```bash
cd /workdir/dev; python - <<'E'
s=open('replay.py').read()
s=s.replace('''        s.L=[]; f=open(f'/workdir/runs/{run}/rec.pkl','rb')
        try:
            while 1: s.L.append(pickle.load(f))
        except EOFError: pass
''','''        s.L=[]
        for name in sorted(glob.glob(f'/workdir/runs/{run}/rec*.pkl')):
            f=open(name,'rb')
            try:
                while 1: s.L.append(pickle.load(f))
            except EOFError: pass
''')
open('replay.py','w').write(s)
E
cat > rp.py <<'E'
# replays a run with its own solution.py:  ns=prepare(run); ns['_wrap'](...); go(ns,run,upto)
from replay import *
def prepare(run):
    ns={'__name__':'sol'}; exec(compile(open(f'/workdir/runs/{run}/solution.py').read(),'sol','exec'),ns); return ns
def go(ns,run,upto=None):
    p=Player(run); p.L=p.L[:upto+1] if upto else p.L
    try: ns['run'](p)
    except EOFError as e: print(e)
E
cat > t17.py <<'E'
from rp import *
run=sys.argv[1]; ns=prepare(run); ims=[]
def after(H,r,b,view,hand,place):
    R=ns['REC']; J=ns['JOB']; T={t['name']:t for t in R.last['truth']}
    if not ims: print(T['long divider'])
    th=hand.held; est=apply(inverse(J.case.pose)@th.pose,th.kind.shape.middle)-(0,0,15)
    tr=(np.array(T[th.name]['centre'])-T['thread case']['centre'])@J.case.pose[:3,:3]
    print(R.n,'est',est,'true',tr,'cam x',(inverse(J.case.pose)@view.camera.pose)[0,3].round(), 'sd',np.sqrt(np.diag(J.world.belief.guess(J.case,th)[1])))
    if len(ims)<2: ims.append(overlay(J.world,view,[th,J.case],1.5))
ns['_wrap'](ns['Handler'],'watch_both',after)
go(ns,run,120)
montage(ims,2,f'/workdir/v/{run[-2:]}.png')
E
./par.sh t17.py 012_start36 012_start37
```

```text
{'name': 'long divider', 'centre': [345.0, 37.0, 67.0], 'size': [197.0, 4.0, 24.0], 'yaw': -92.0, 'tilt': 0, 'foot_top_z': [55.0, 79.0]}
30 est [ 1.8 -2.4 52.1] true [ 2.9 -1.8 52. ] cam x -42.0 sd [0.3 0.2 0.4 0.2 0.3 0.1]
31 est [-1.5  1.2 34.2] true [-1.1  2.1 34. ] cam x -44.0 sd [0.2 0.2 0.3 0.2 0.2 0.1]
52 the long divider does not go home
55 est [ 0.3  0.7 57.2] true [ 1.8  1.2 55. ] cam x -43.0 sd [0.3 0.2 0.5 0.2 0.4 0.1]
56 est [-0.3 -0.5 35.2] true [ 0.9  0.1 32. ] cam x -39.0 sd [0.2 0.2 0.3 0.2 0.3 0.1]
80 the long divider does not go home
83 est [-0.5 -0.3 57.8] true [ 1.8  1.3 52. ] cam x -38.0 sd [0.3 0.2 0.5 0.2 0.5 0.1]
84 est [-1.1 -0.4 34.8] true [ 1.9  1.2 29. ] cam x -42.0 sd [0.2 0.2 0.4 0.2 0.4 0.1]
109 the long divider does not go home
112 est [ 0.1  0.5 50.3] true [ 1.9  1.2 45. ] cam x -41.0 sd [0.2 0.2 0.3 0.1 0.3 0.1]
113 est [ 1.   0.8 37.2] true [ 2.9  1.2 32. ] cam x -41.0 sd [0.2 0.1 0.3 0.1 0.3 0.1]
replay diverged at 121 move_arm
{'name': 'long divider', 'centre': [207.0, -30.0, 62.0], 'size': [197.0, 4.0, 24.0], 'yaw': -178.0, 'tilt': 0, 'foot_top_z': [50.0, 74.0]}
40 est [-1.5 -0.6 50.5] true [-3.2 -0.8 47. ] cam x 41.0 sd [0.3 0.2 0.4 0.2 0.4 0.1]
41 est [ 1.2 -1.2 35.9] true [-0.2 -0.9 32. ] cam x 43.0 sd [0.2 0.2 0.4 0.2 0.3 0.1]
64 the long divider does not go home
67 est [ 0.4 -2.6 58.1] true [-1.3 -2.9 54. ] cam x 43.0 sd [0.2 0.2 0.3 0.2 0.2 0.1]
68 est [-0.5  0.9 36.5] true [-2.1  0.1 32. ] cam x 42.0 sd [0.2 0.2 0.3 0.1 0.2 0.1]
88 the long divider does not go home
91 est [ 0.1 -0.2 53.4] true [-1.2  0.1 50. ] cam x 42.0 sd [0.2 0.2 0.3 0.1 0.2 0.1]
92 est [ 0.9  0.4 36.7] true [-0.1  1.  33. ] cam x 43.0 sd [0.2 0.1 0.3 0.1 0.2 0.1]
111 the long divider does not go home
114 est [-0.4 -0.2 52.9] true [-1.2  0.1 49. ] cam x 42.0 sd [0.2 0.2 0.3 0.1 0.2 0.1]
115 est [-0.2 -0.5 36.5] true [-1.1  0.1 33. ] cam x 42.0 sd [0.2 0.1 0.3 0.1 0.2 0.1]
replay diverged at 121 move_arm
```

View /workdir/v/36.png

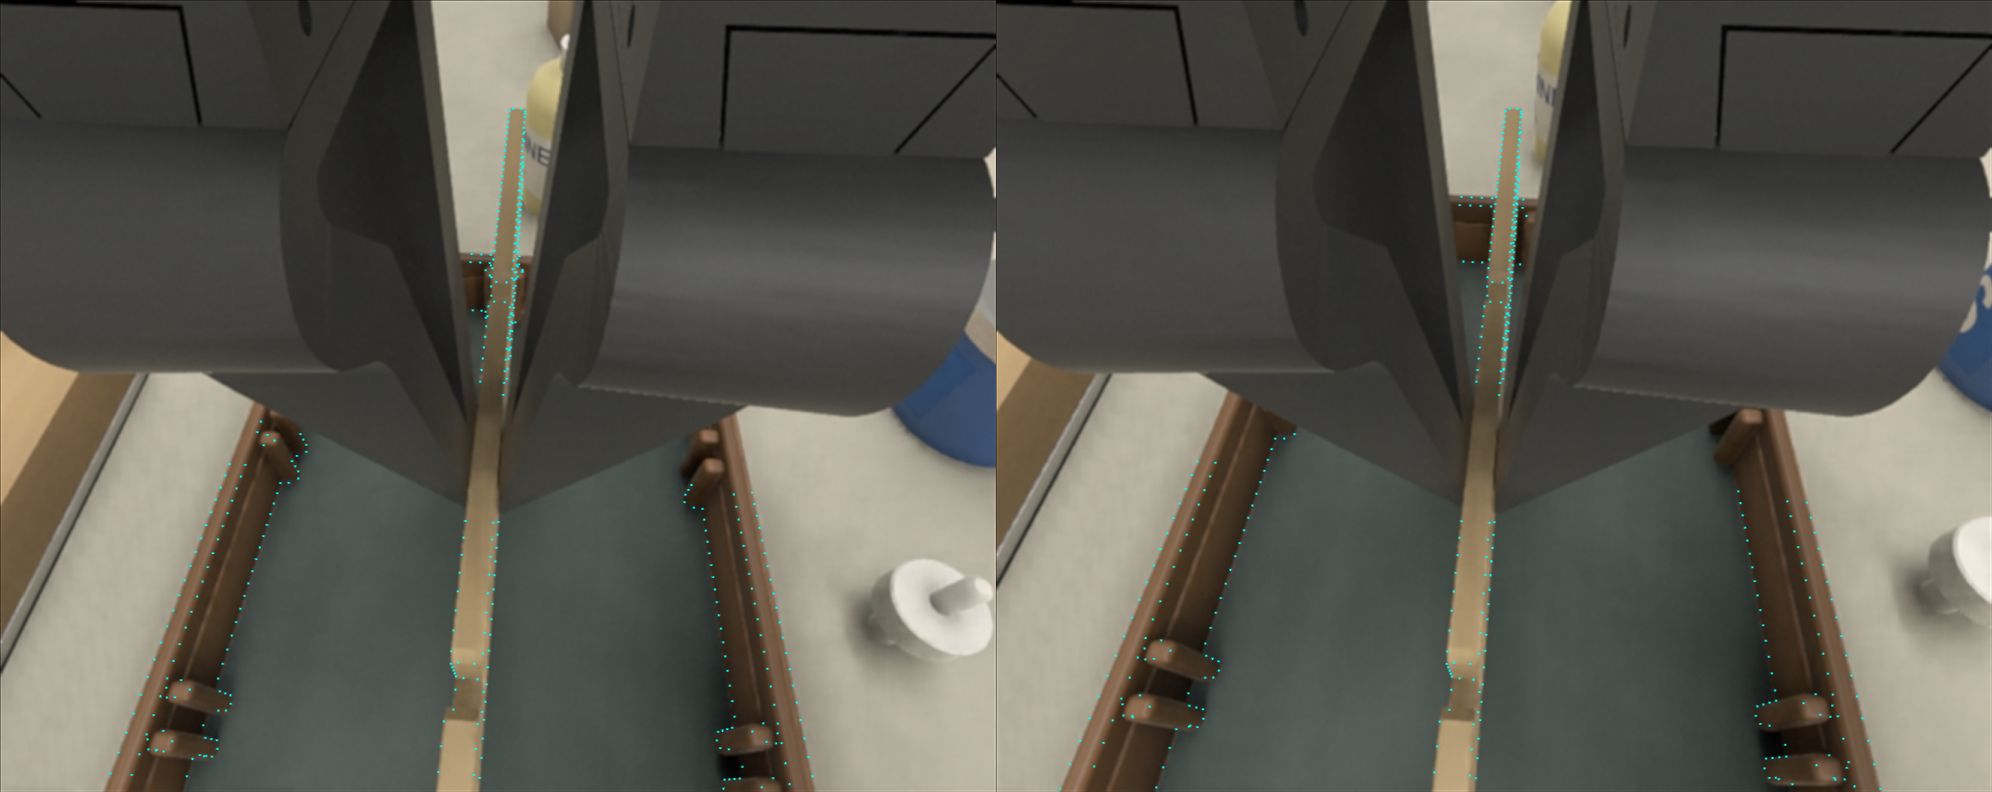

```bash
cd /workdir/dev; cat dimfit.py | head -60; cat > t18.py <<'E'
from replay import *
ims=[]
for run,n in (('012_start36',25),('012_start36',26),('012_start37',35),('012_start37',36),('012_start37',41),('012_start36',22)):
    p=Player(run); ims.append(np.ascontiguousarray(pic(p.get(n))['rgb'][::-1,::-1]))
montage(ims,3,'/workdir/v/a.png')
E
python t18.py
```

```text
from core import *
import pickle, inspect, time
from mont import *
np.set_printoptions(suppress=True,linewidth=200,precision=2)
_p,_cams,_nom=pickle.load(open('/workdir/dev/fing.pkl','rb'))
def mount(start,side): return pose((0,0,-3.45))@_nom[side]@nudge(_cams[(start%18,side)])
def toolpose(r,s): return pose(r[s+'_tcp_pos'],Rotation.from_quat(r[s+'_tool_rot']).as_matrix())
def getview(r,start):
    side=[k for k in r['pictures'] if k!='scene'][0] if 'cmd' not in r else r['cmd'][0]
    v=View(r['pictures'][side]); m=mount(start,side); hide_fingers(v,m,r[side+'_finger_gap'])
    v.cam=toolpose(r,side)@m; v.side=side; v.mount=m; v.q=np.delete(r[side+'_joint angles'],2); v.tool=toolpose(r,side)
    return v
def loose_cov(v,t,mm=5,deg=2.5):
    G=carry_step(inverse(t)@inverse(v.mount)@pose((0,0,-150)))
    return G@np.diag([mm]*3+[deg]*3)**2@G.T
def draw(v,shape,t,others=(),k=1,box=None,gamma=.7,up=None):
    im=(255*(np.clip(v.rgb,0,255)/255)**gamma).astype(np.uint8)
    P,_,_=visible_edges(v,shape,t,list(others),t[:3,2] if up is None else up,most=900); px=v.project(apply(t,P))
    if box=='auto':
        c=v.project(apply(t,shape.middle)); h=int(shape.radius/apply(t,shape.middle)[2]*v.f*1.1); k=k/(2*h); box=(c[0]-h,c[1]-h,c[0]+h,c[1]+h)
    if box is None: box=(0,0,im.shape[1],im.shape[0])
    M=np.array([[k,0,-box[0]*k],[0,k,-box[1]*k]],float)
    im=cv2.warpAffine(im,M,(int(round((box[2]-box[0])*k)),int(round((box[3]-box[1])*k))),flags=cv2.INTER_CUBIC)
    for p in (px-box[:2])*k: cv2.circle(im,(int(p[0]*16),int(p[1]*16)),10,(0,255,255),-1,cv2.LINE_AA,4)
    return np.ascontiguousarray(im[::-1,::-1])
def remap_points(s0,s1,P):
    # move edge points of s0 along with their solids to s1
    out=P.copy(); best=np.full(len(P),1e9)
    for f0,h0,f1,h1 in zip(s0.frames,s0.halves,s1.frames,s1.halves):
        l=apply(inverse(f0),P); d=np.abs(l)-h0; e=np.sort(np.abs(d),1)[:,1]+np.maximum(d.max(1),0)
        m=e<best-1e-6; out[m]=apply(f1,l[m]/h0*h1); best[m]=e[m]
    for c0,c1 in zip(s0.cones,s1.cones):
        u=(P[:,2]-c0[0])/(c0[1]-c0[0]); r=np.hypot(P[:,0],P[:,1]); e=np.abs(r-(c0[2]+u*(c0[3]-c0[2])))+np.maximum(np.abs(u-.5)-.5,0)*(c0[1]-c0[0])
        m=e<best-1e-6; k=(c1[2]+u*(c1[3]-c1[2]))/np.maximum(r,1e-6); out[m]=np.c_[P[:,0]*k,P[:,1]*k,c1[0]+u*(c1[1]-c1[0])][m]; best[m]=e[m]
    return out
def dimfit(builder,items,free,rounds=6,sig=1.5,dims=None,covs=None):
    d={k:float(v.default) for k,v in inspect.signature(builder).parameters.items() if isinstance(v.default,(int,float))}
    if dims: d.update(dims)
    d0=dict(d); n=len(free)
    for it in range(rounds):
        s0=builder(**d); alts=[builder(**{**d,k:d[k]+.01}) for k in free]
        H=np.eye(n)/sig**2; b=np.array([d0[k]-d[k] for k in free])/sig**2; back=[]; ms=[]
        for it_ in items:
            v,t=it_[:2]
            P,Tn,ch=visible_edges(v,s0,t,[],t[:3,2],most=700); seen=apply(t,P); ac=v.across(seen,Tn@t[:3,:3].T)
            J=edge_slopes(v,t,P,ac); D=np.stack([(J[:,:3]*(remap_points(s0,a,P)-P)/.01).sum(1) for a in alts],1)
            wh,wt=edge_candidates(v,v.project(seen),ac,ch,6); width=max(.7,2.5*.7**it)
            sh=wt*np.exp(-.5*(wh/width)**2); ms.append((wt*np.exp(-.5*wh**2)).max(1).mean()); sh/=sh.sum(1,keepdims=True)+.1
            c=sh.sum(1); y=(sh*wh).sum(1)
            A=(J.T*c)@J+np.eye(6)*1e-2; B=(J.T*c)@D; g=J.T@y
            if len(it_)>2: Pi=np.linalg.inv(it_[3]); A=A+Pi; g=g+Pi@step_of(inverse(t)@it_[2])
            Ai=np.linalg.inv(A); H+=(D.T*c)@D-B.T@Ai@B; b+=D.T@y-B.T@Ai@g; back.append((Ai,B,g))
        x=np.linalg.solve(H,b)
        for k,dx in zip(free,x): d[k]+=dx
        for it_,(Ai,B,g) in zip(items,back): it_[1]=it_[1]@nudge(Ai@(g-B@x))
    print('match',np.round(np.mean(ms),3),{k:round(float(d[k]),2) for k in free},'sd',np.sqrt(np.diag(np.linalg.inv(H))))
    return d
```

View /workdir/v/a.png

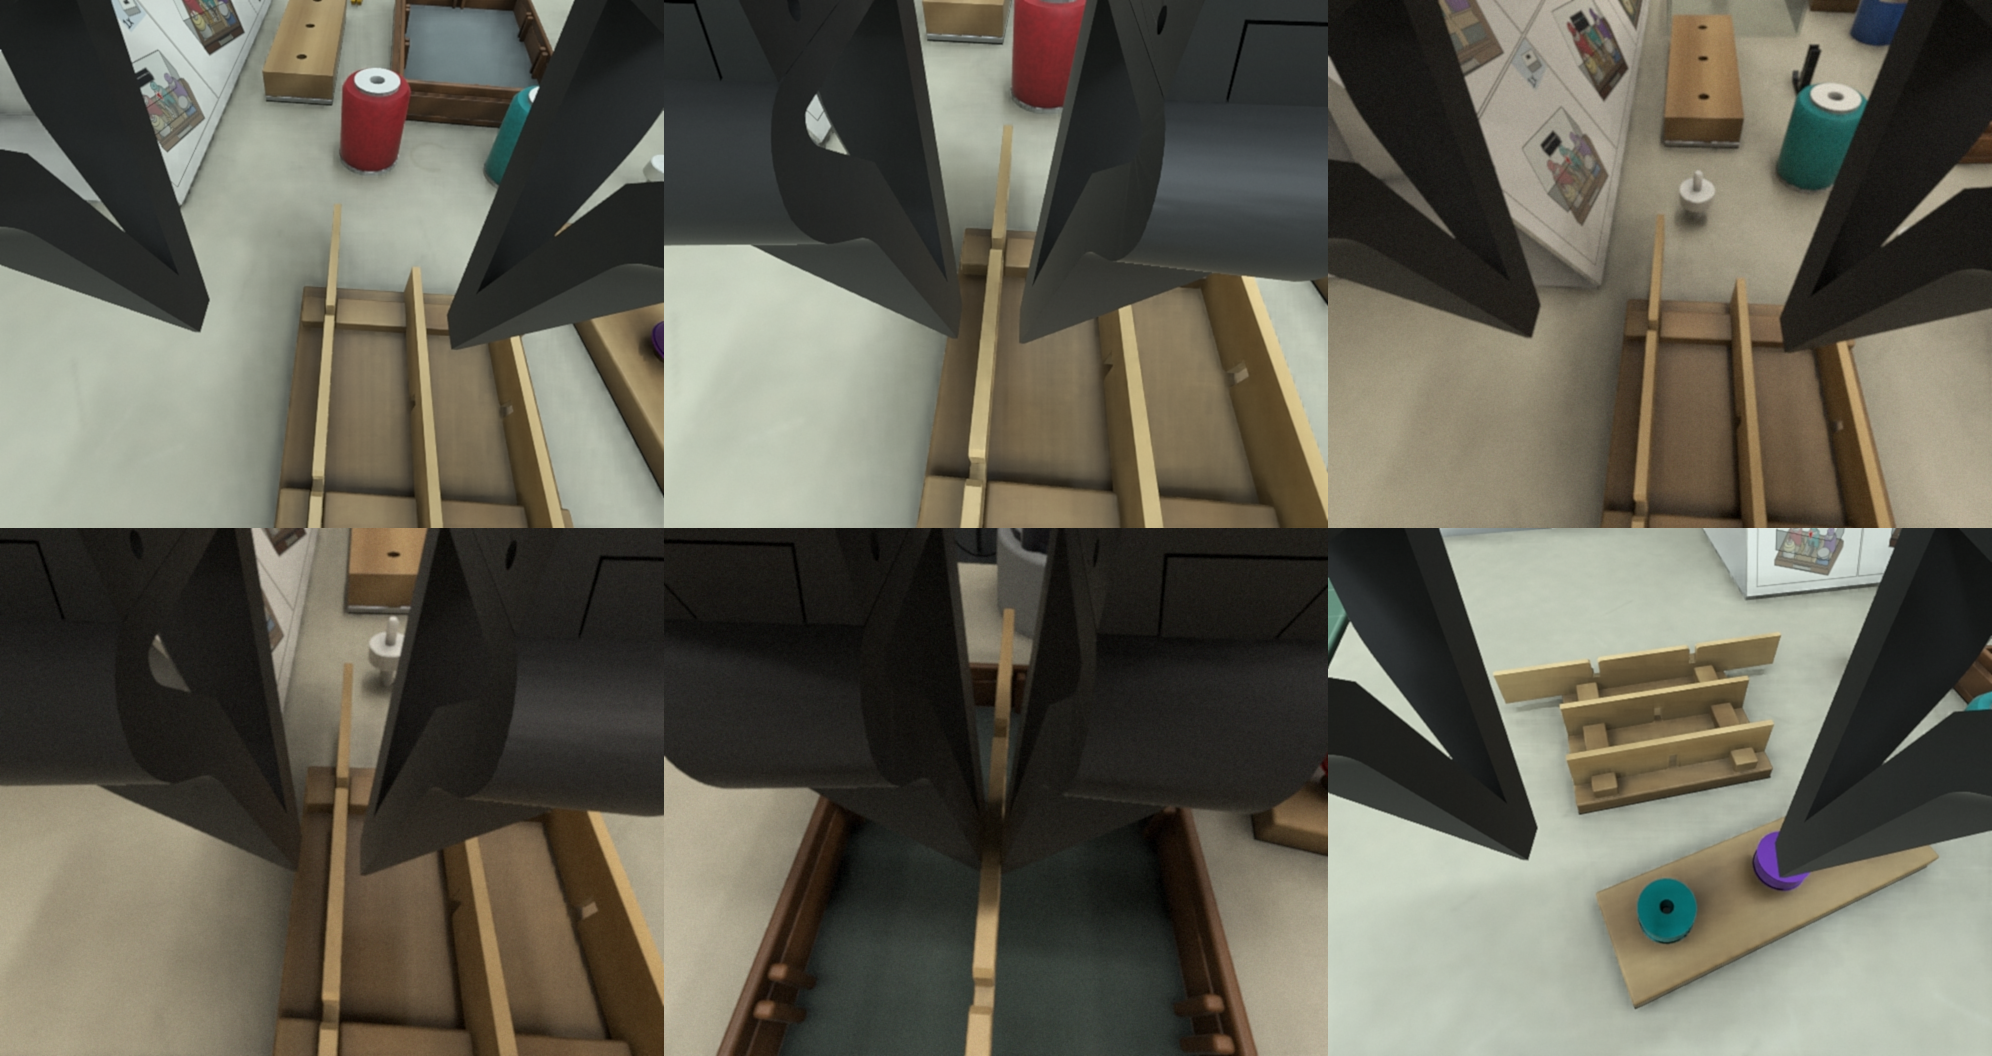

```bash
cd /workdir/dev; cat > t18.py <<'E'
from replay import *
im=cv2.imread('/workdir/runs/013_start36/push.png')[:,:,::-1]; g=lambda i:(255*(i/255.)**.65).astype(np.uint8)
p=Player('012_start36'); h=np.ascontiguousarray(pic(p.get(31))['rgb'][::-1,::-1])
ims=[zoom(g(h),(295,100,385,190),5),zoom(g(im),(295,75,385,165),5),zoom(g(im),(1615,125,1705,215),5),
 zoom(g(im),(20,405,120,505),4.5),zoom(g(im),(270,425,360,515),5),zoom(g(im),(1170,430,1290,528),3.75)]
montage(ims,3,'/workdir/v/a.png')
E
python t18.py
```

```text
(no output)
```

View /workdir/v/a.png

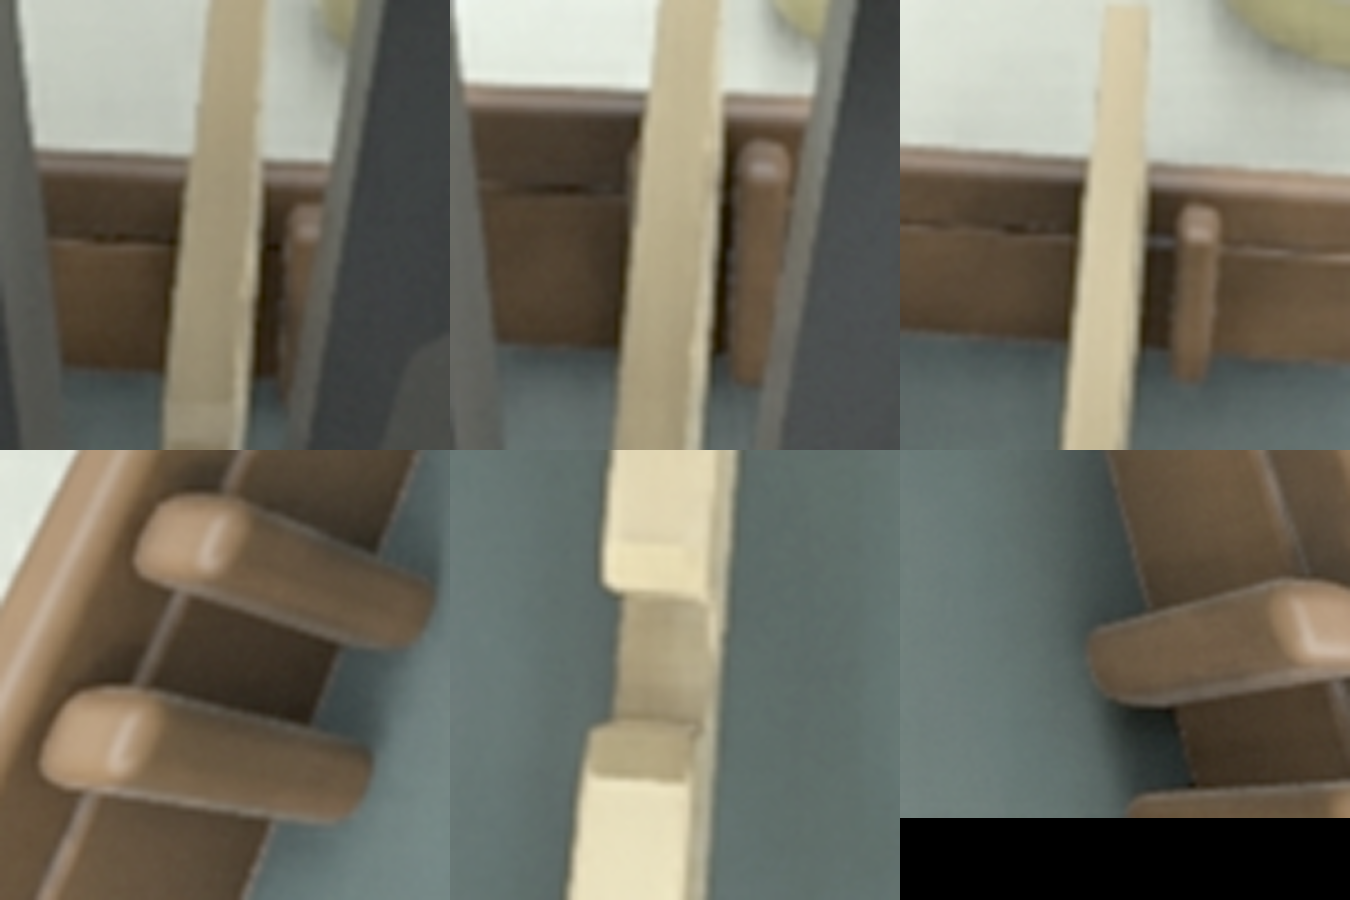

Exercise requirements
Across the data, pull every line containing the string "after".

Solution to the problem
def after(H,r,b,view,hand,place):
ns['_wrap'](ns['Handler'],'watch_both',after)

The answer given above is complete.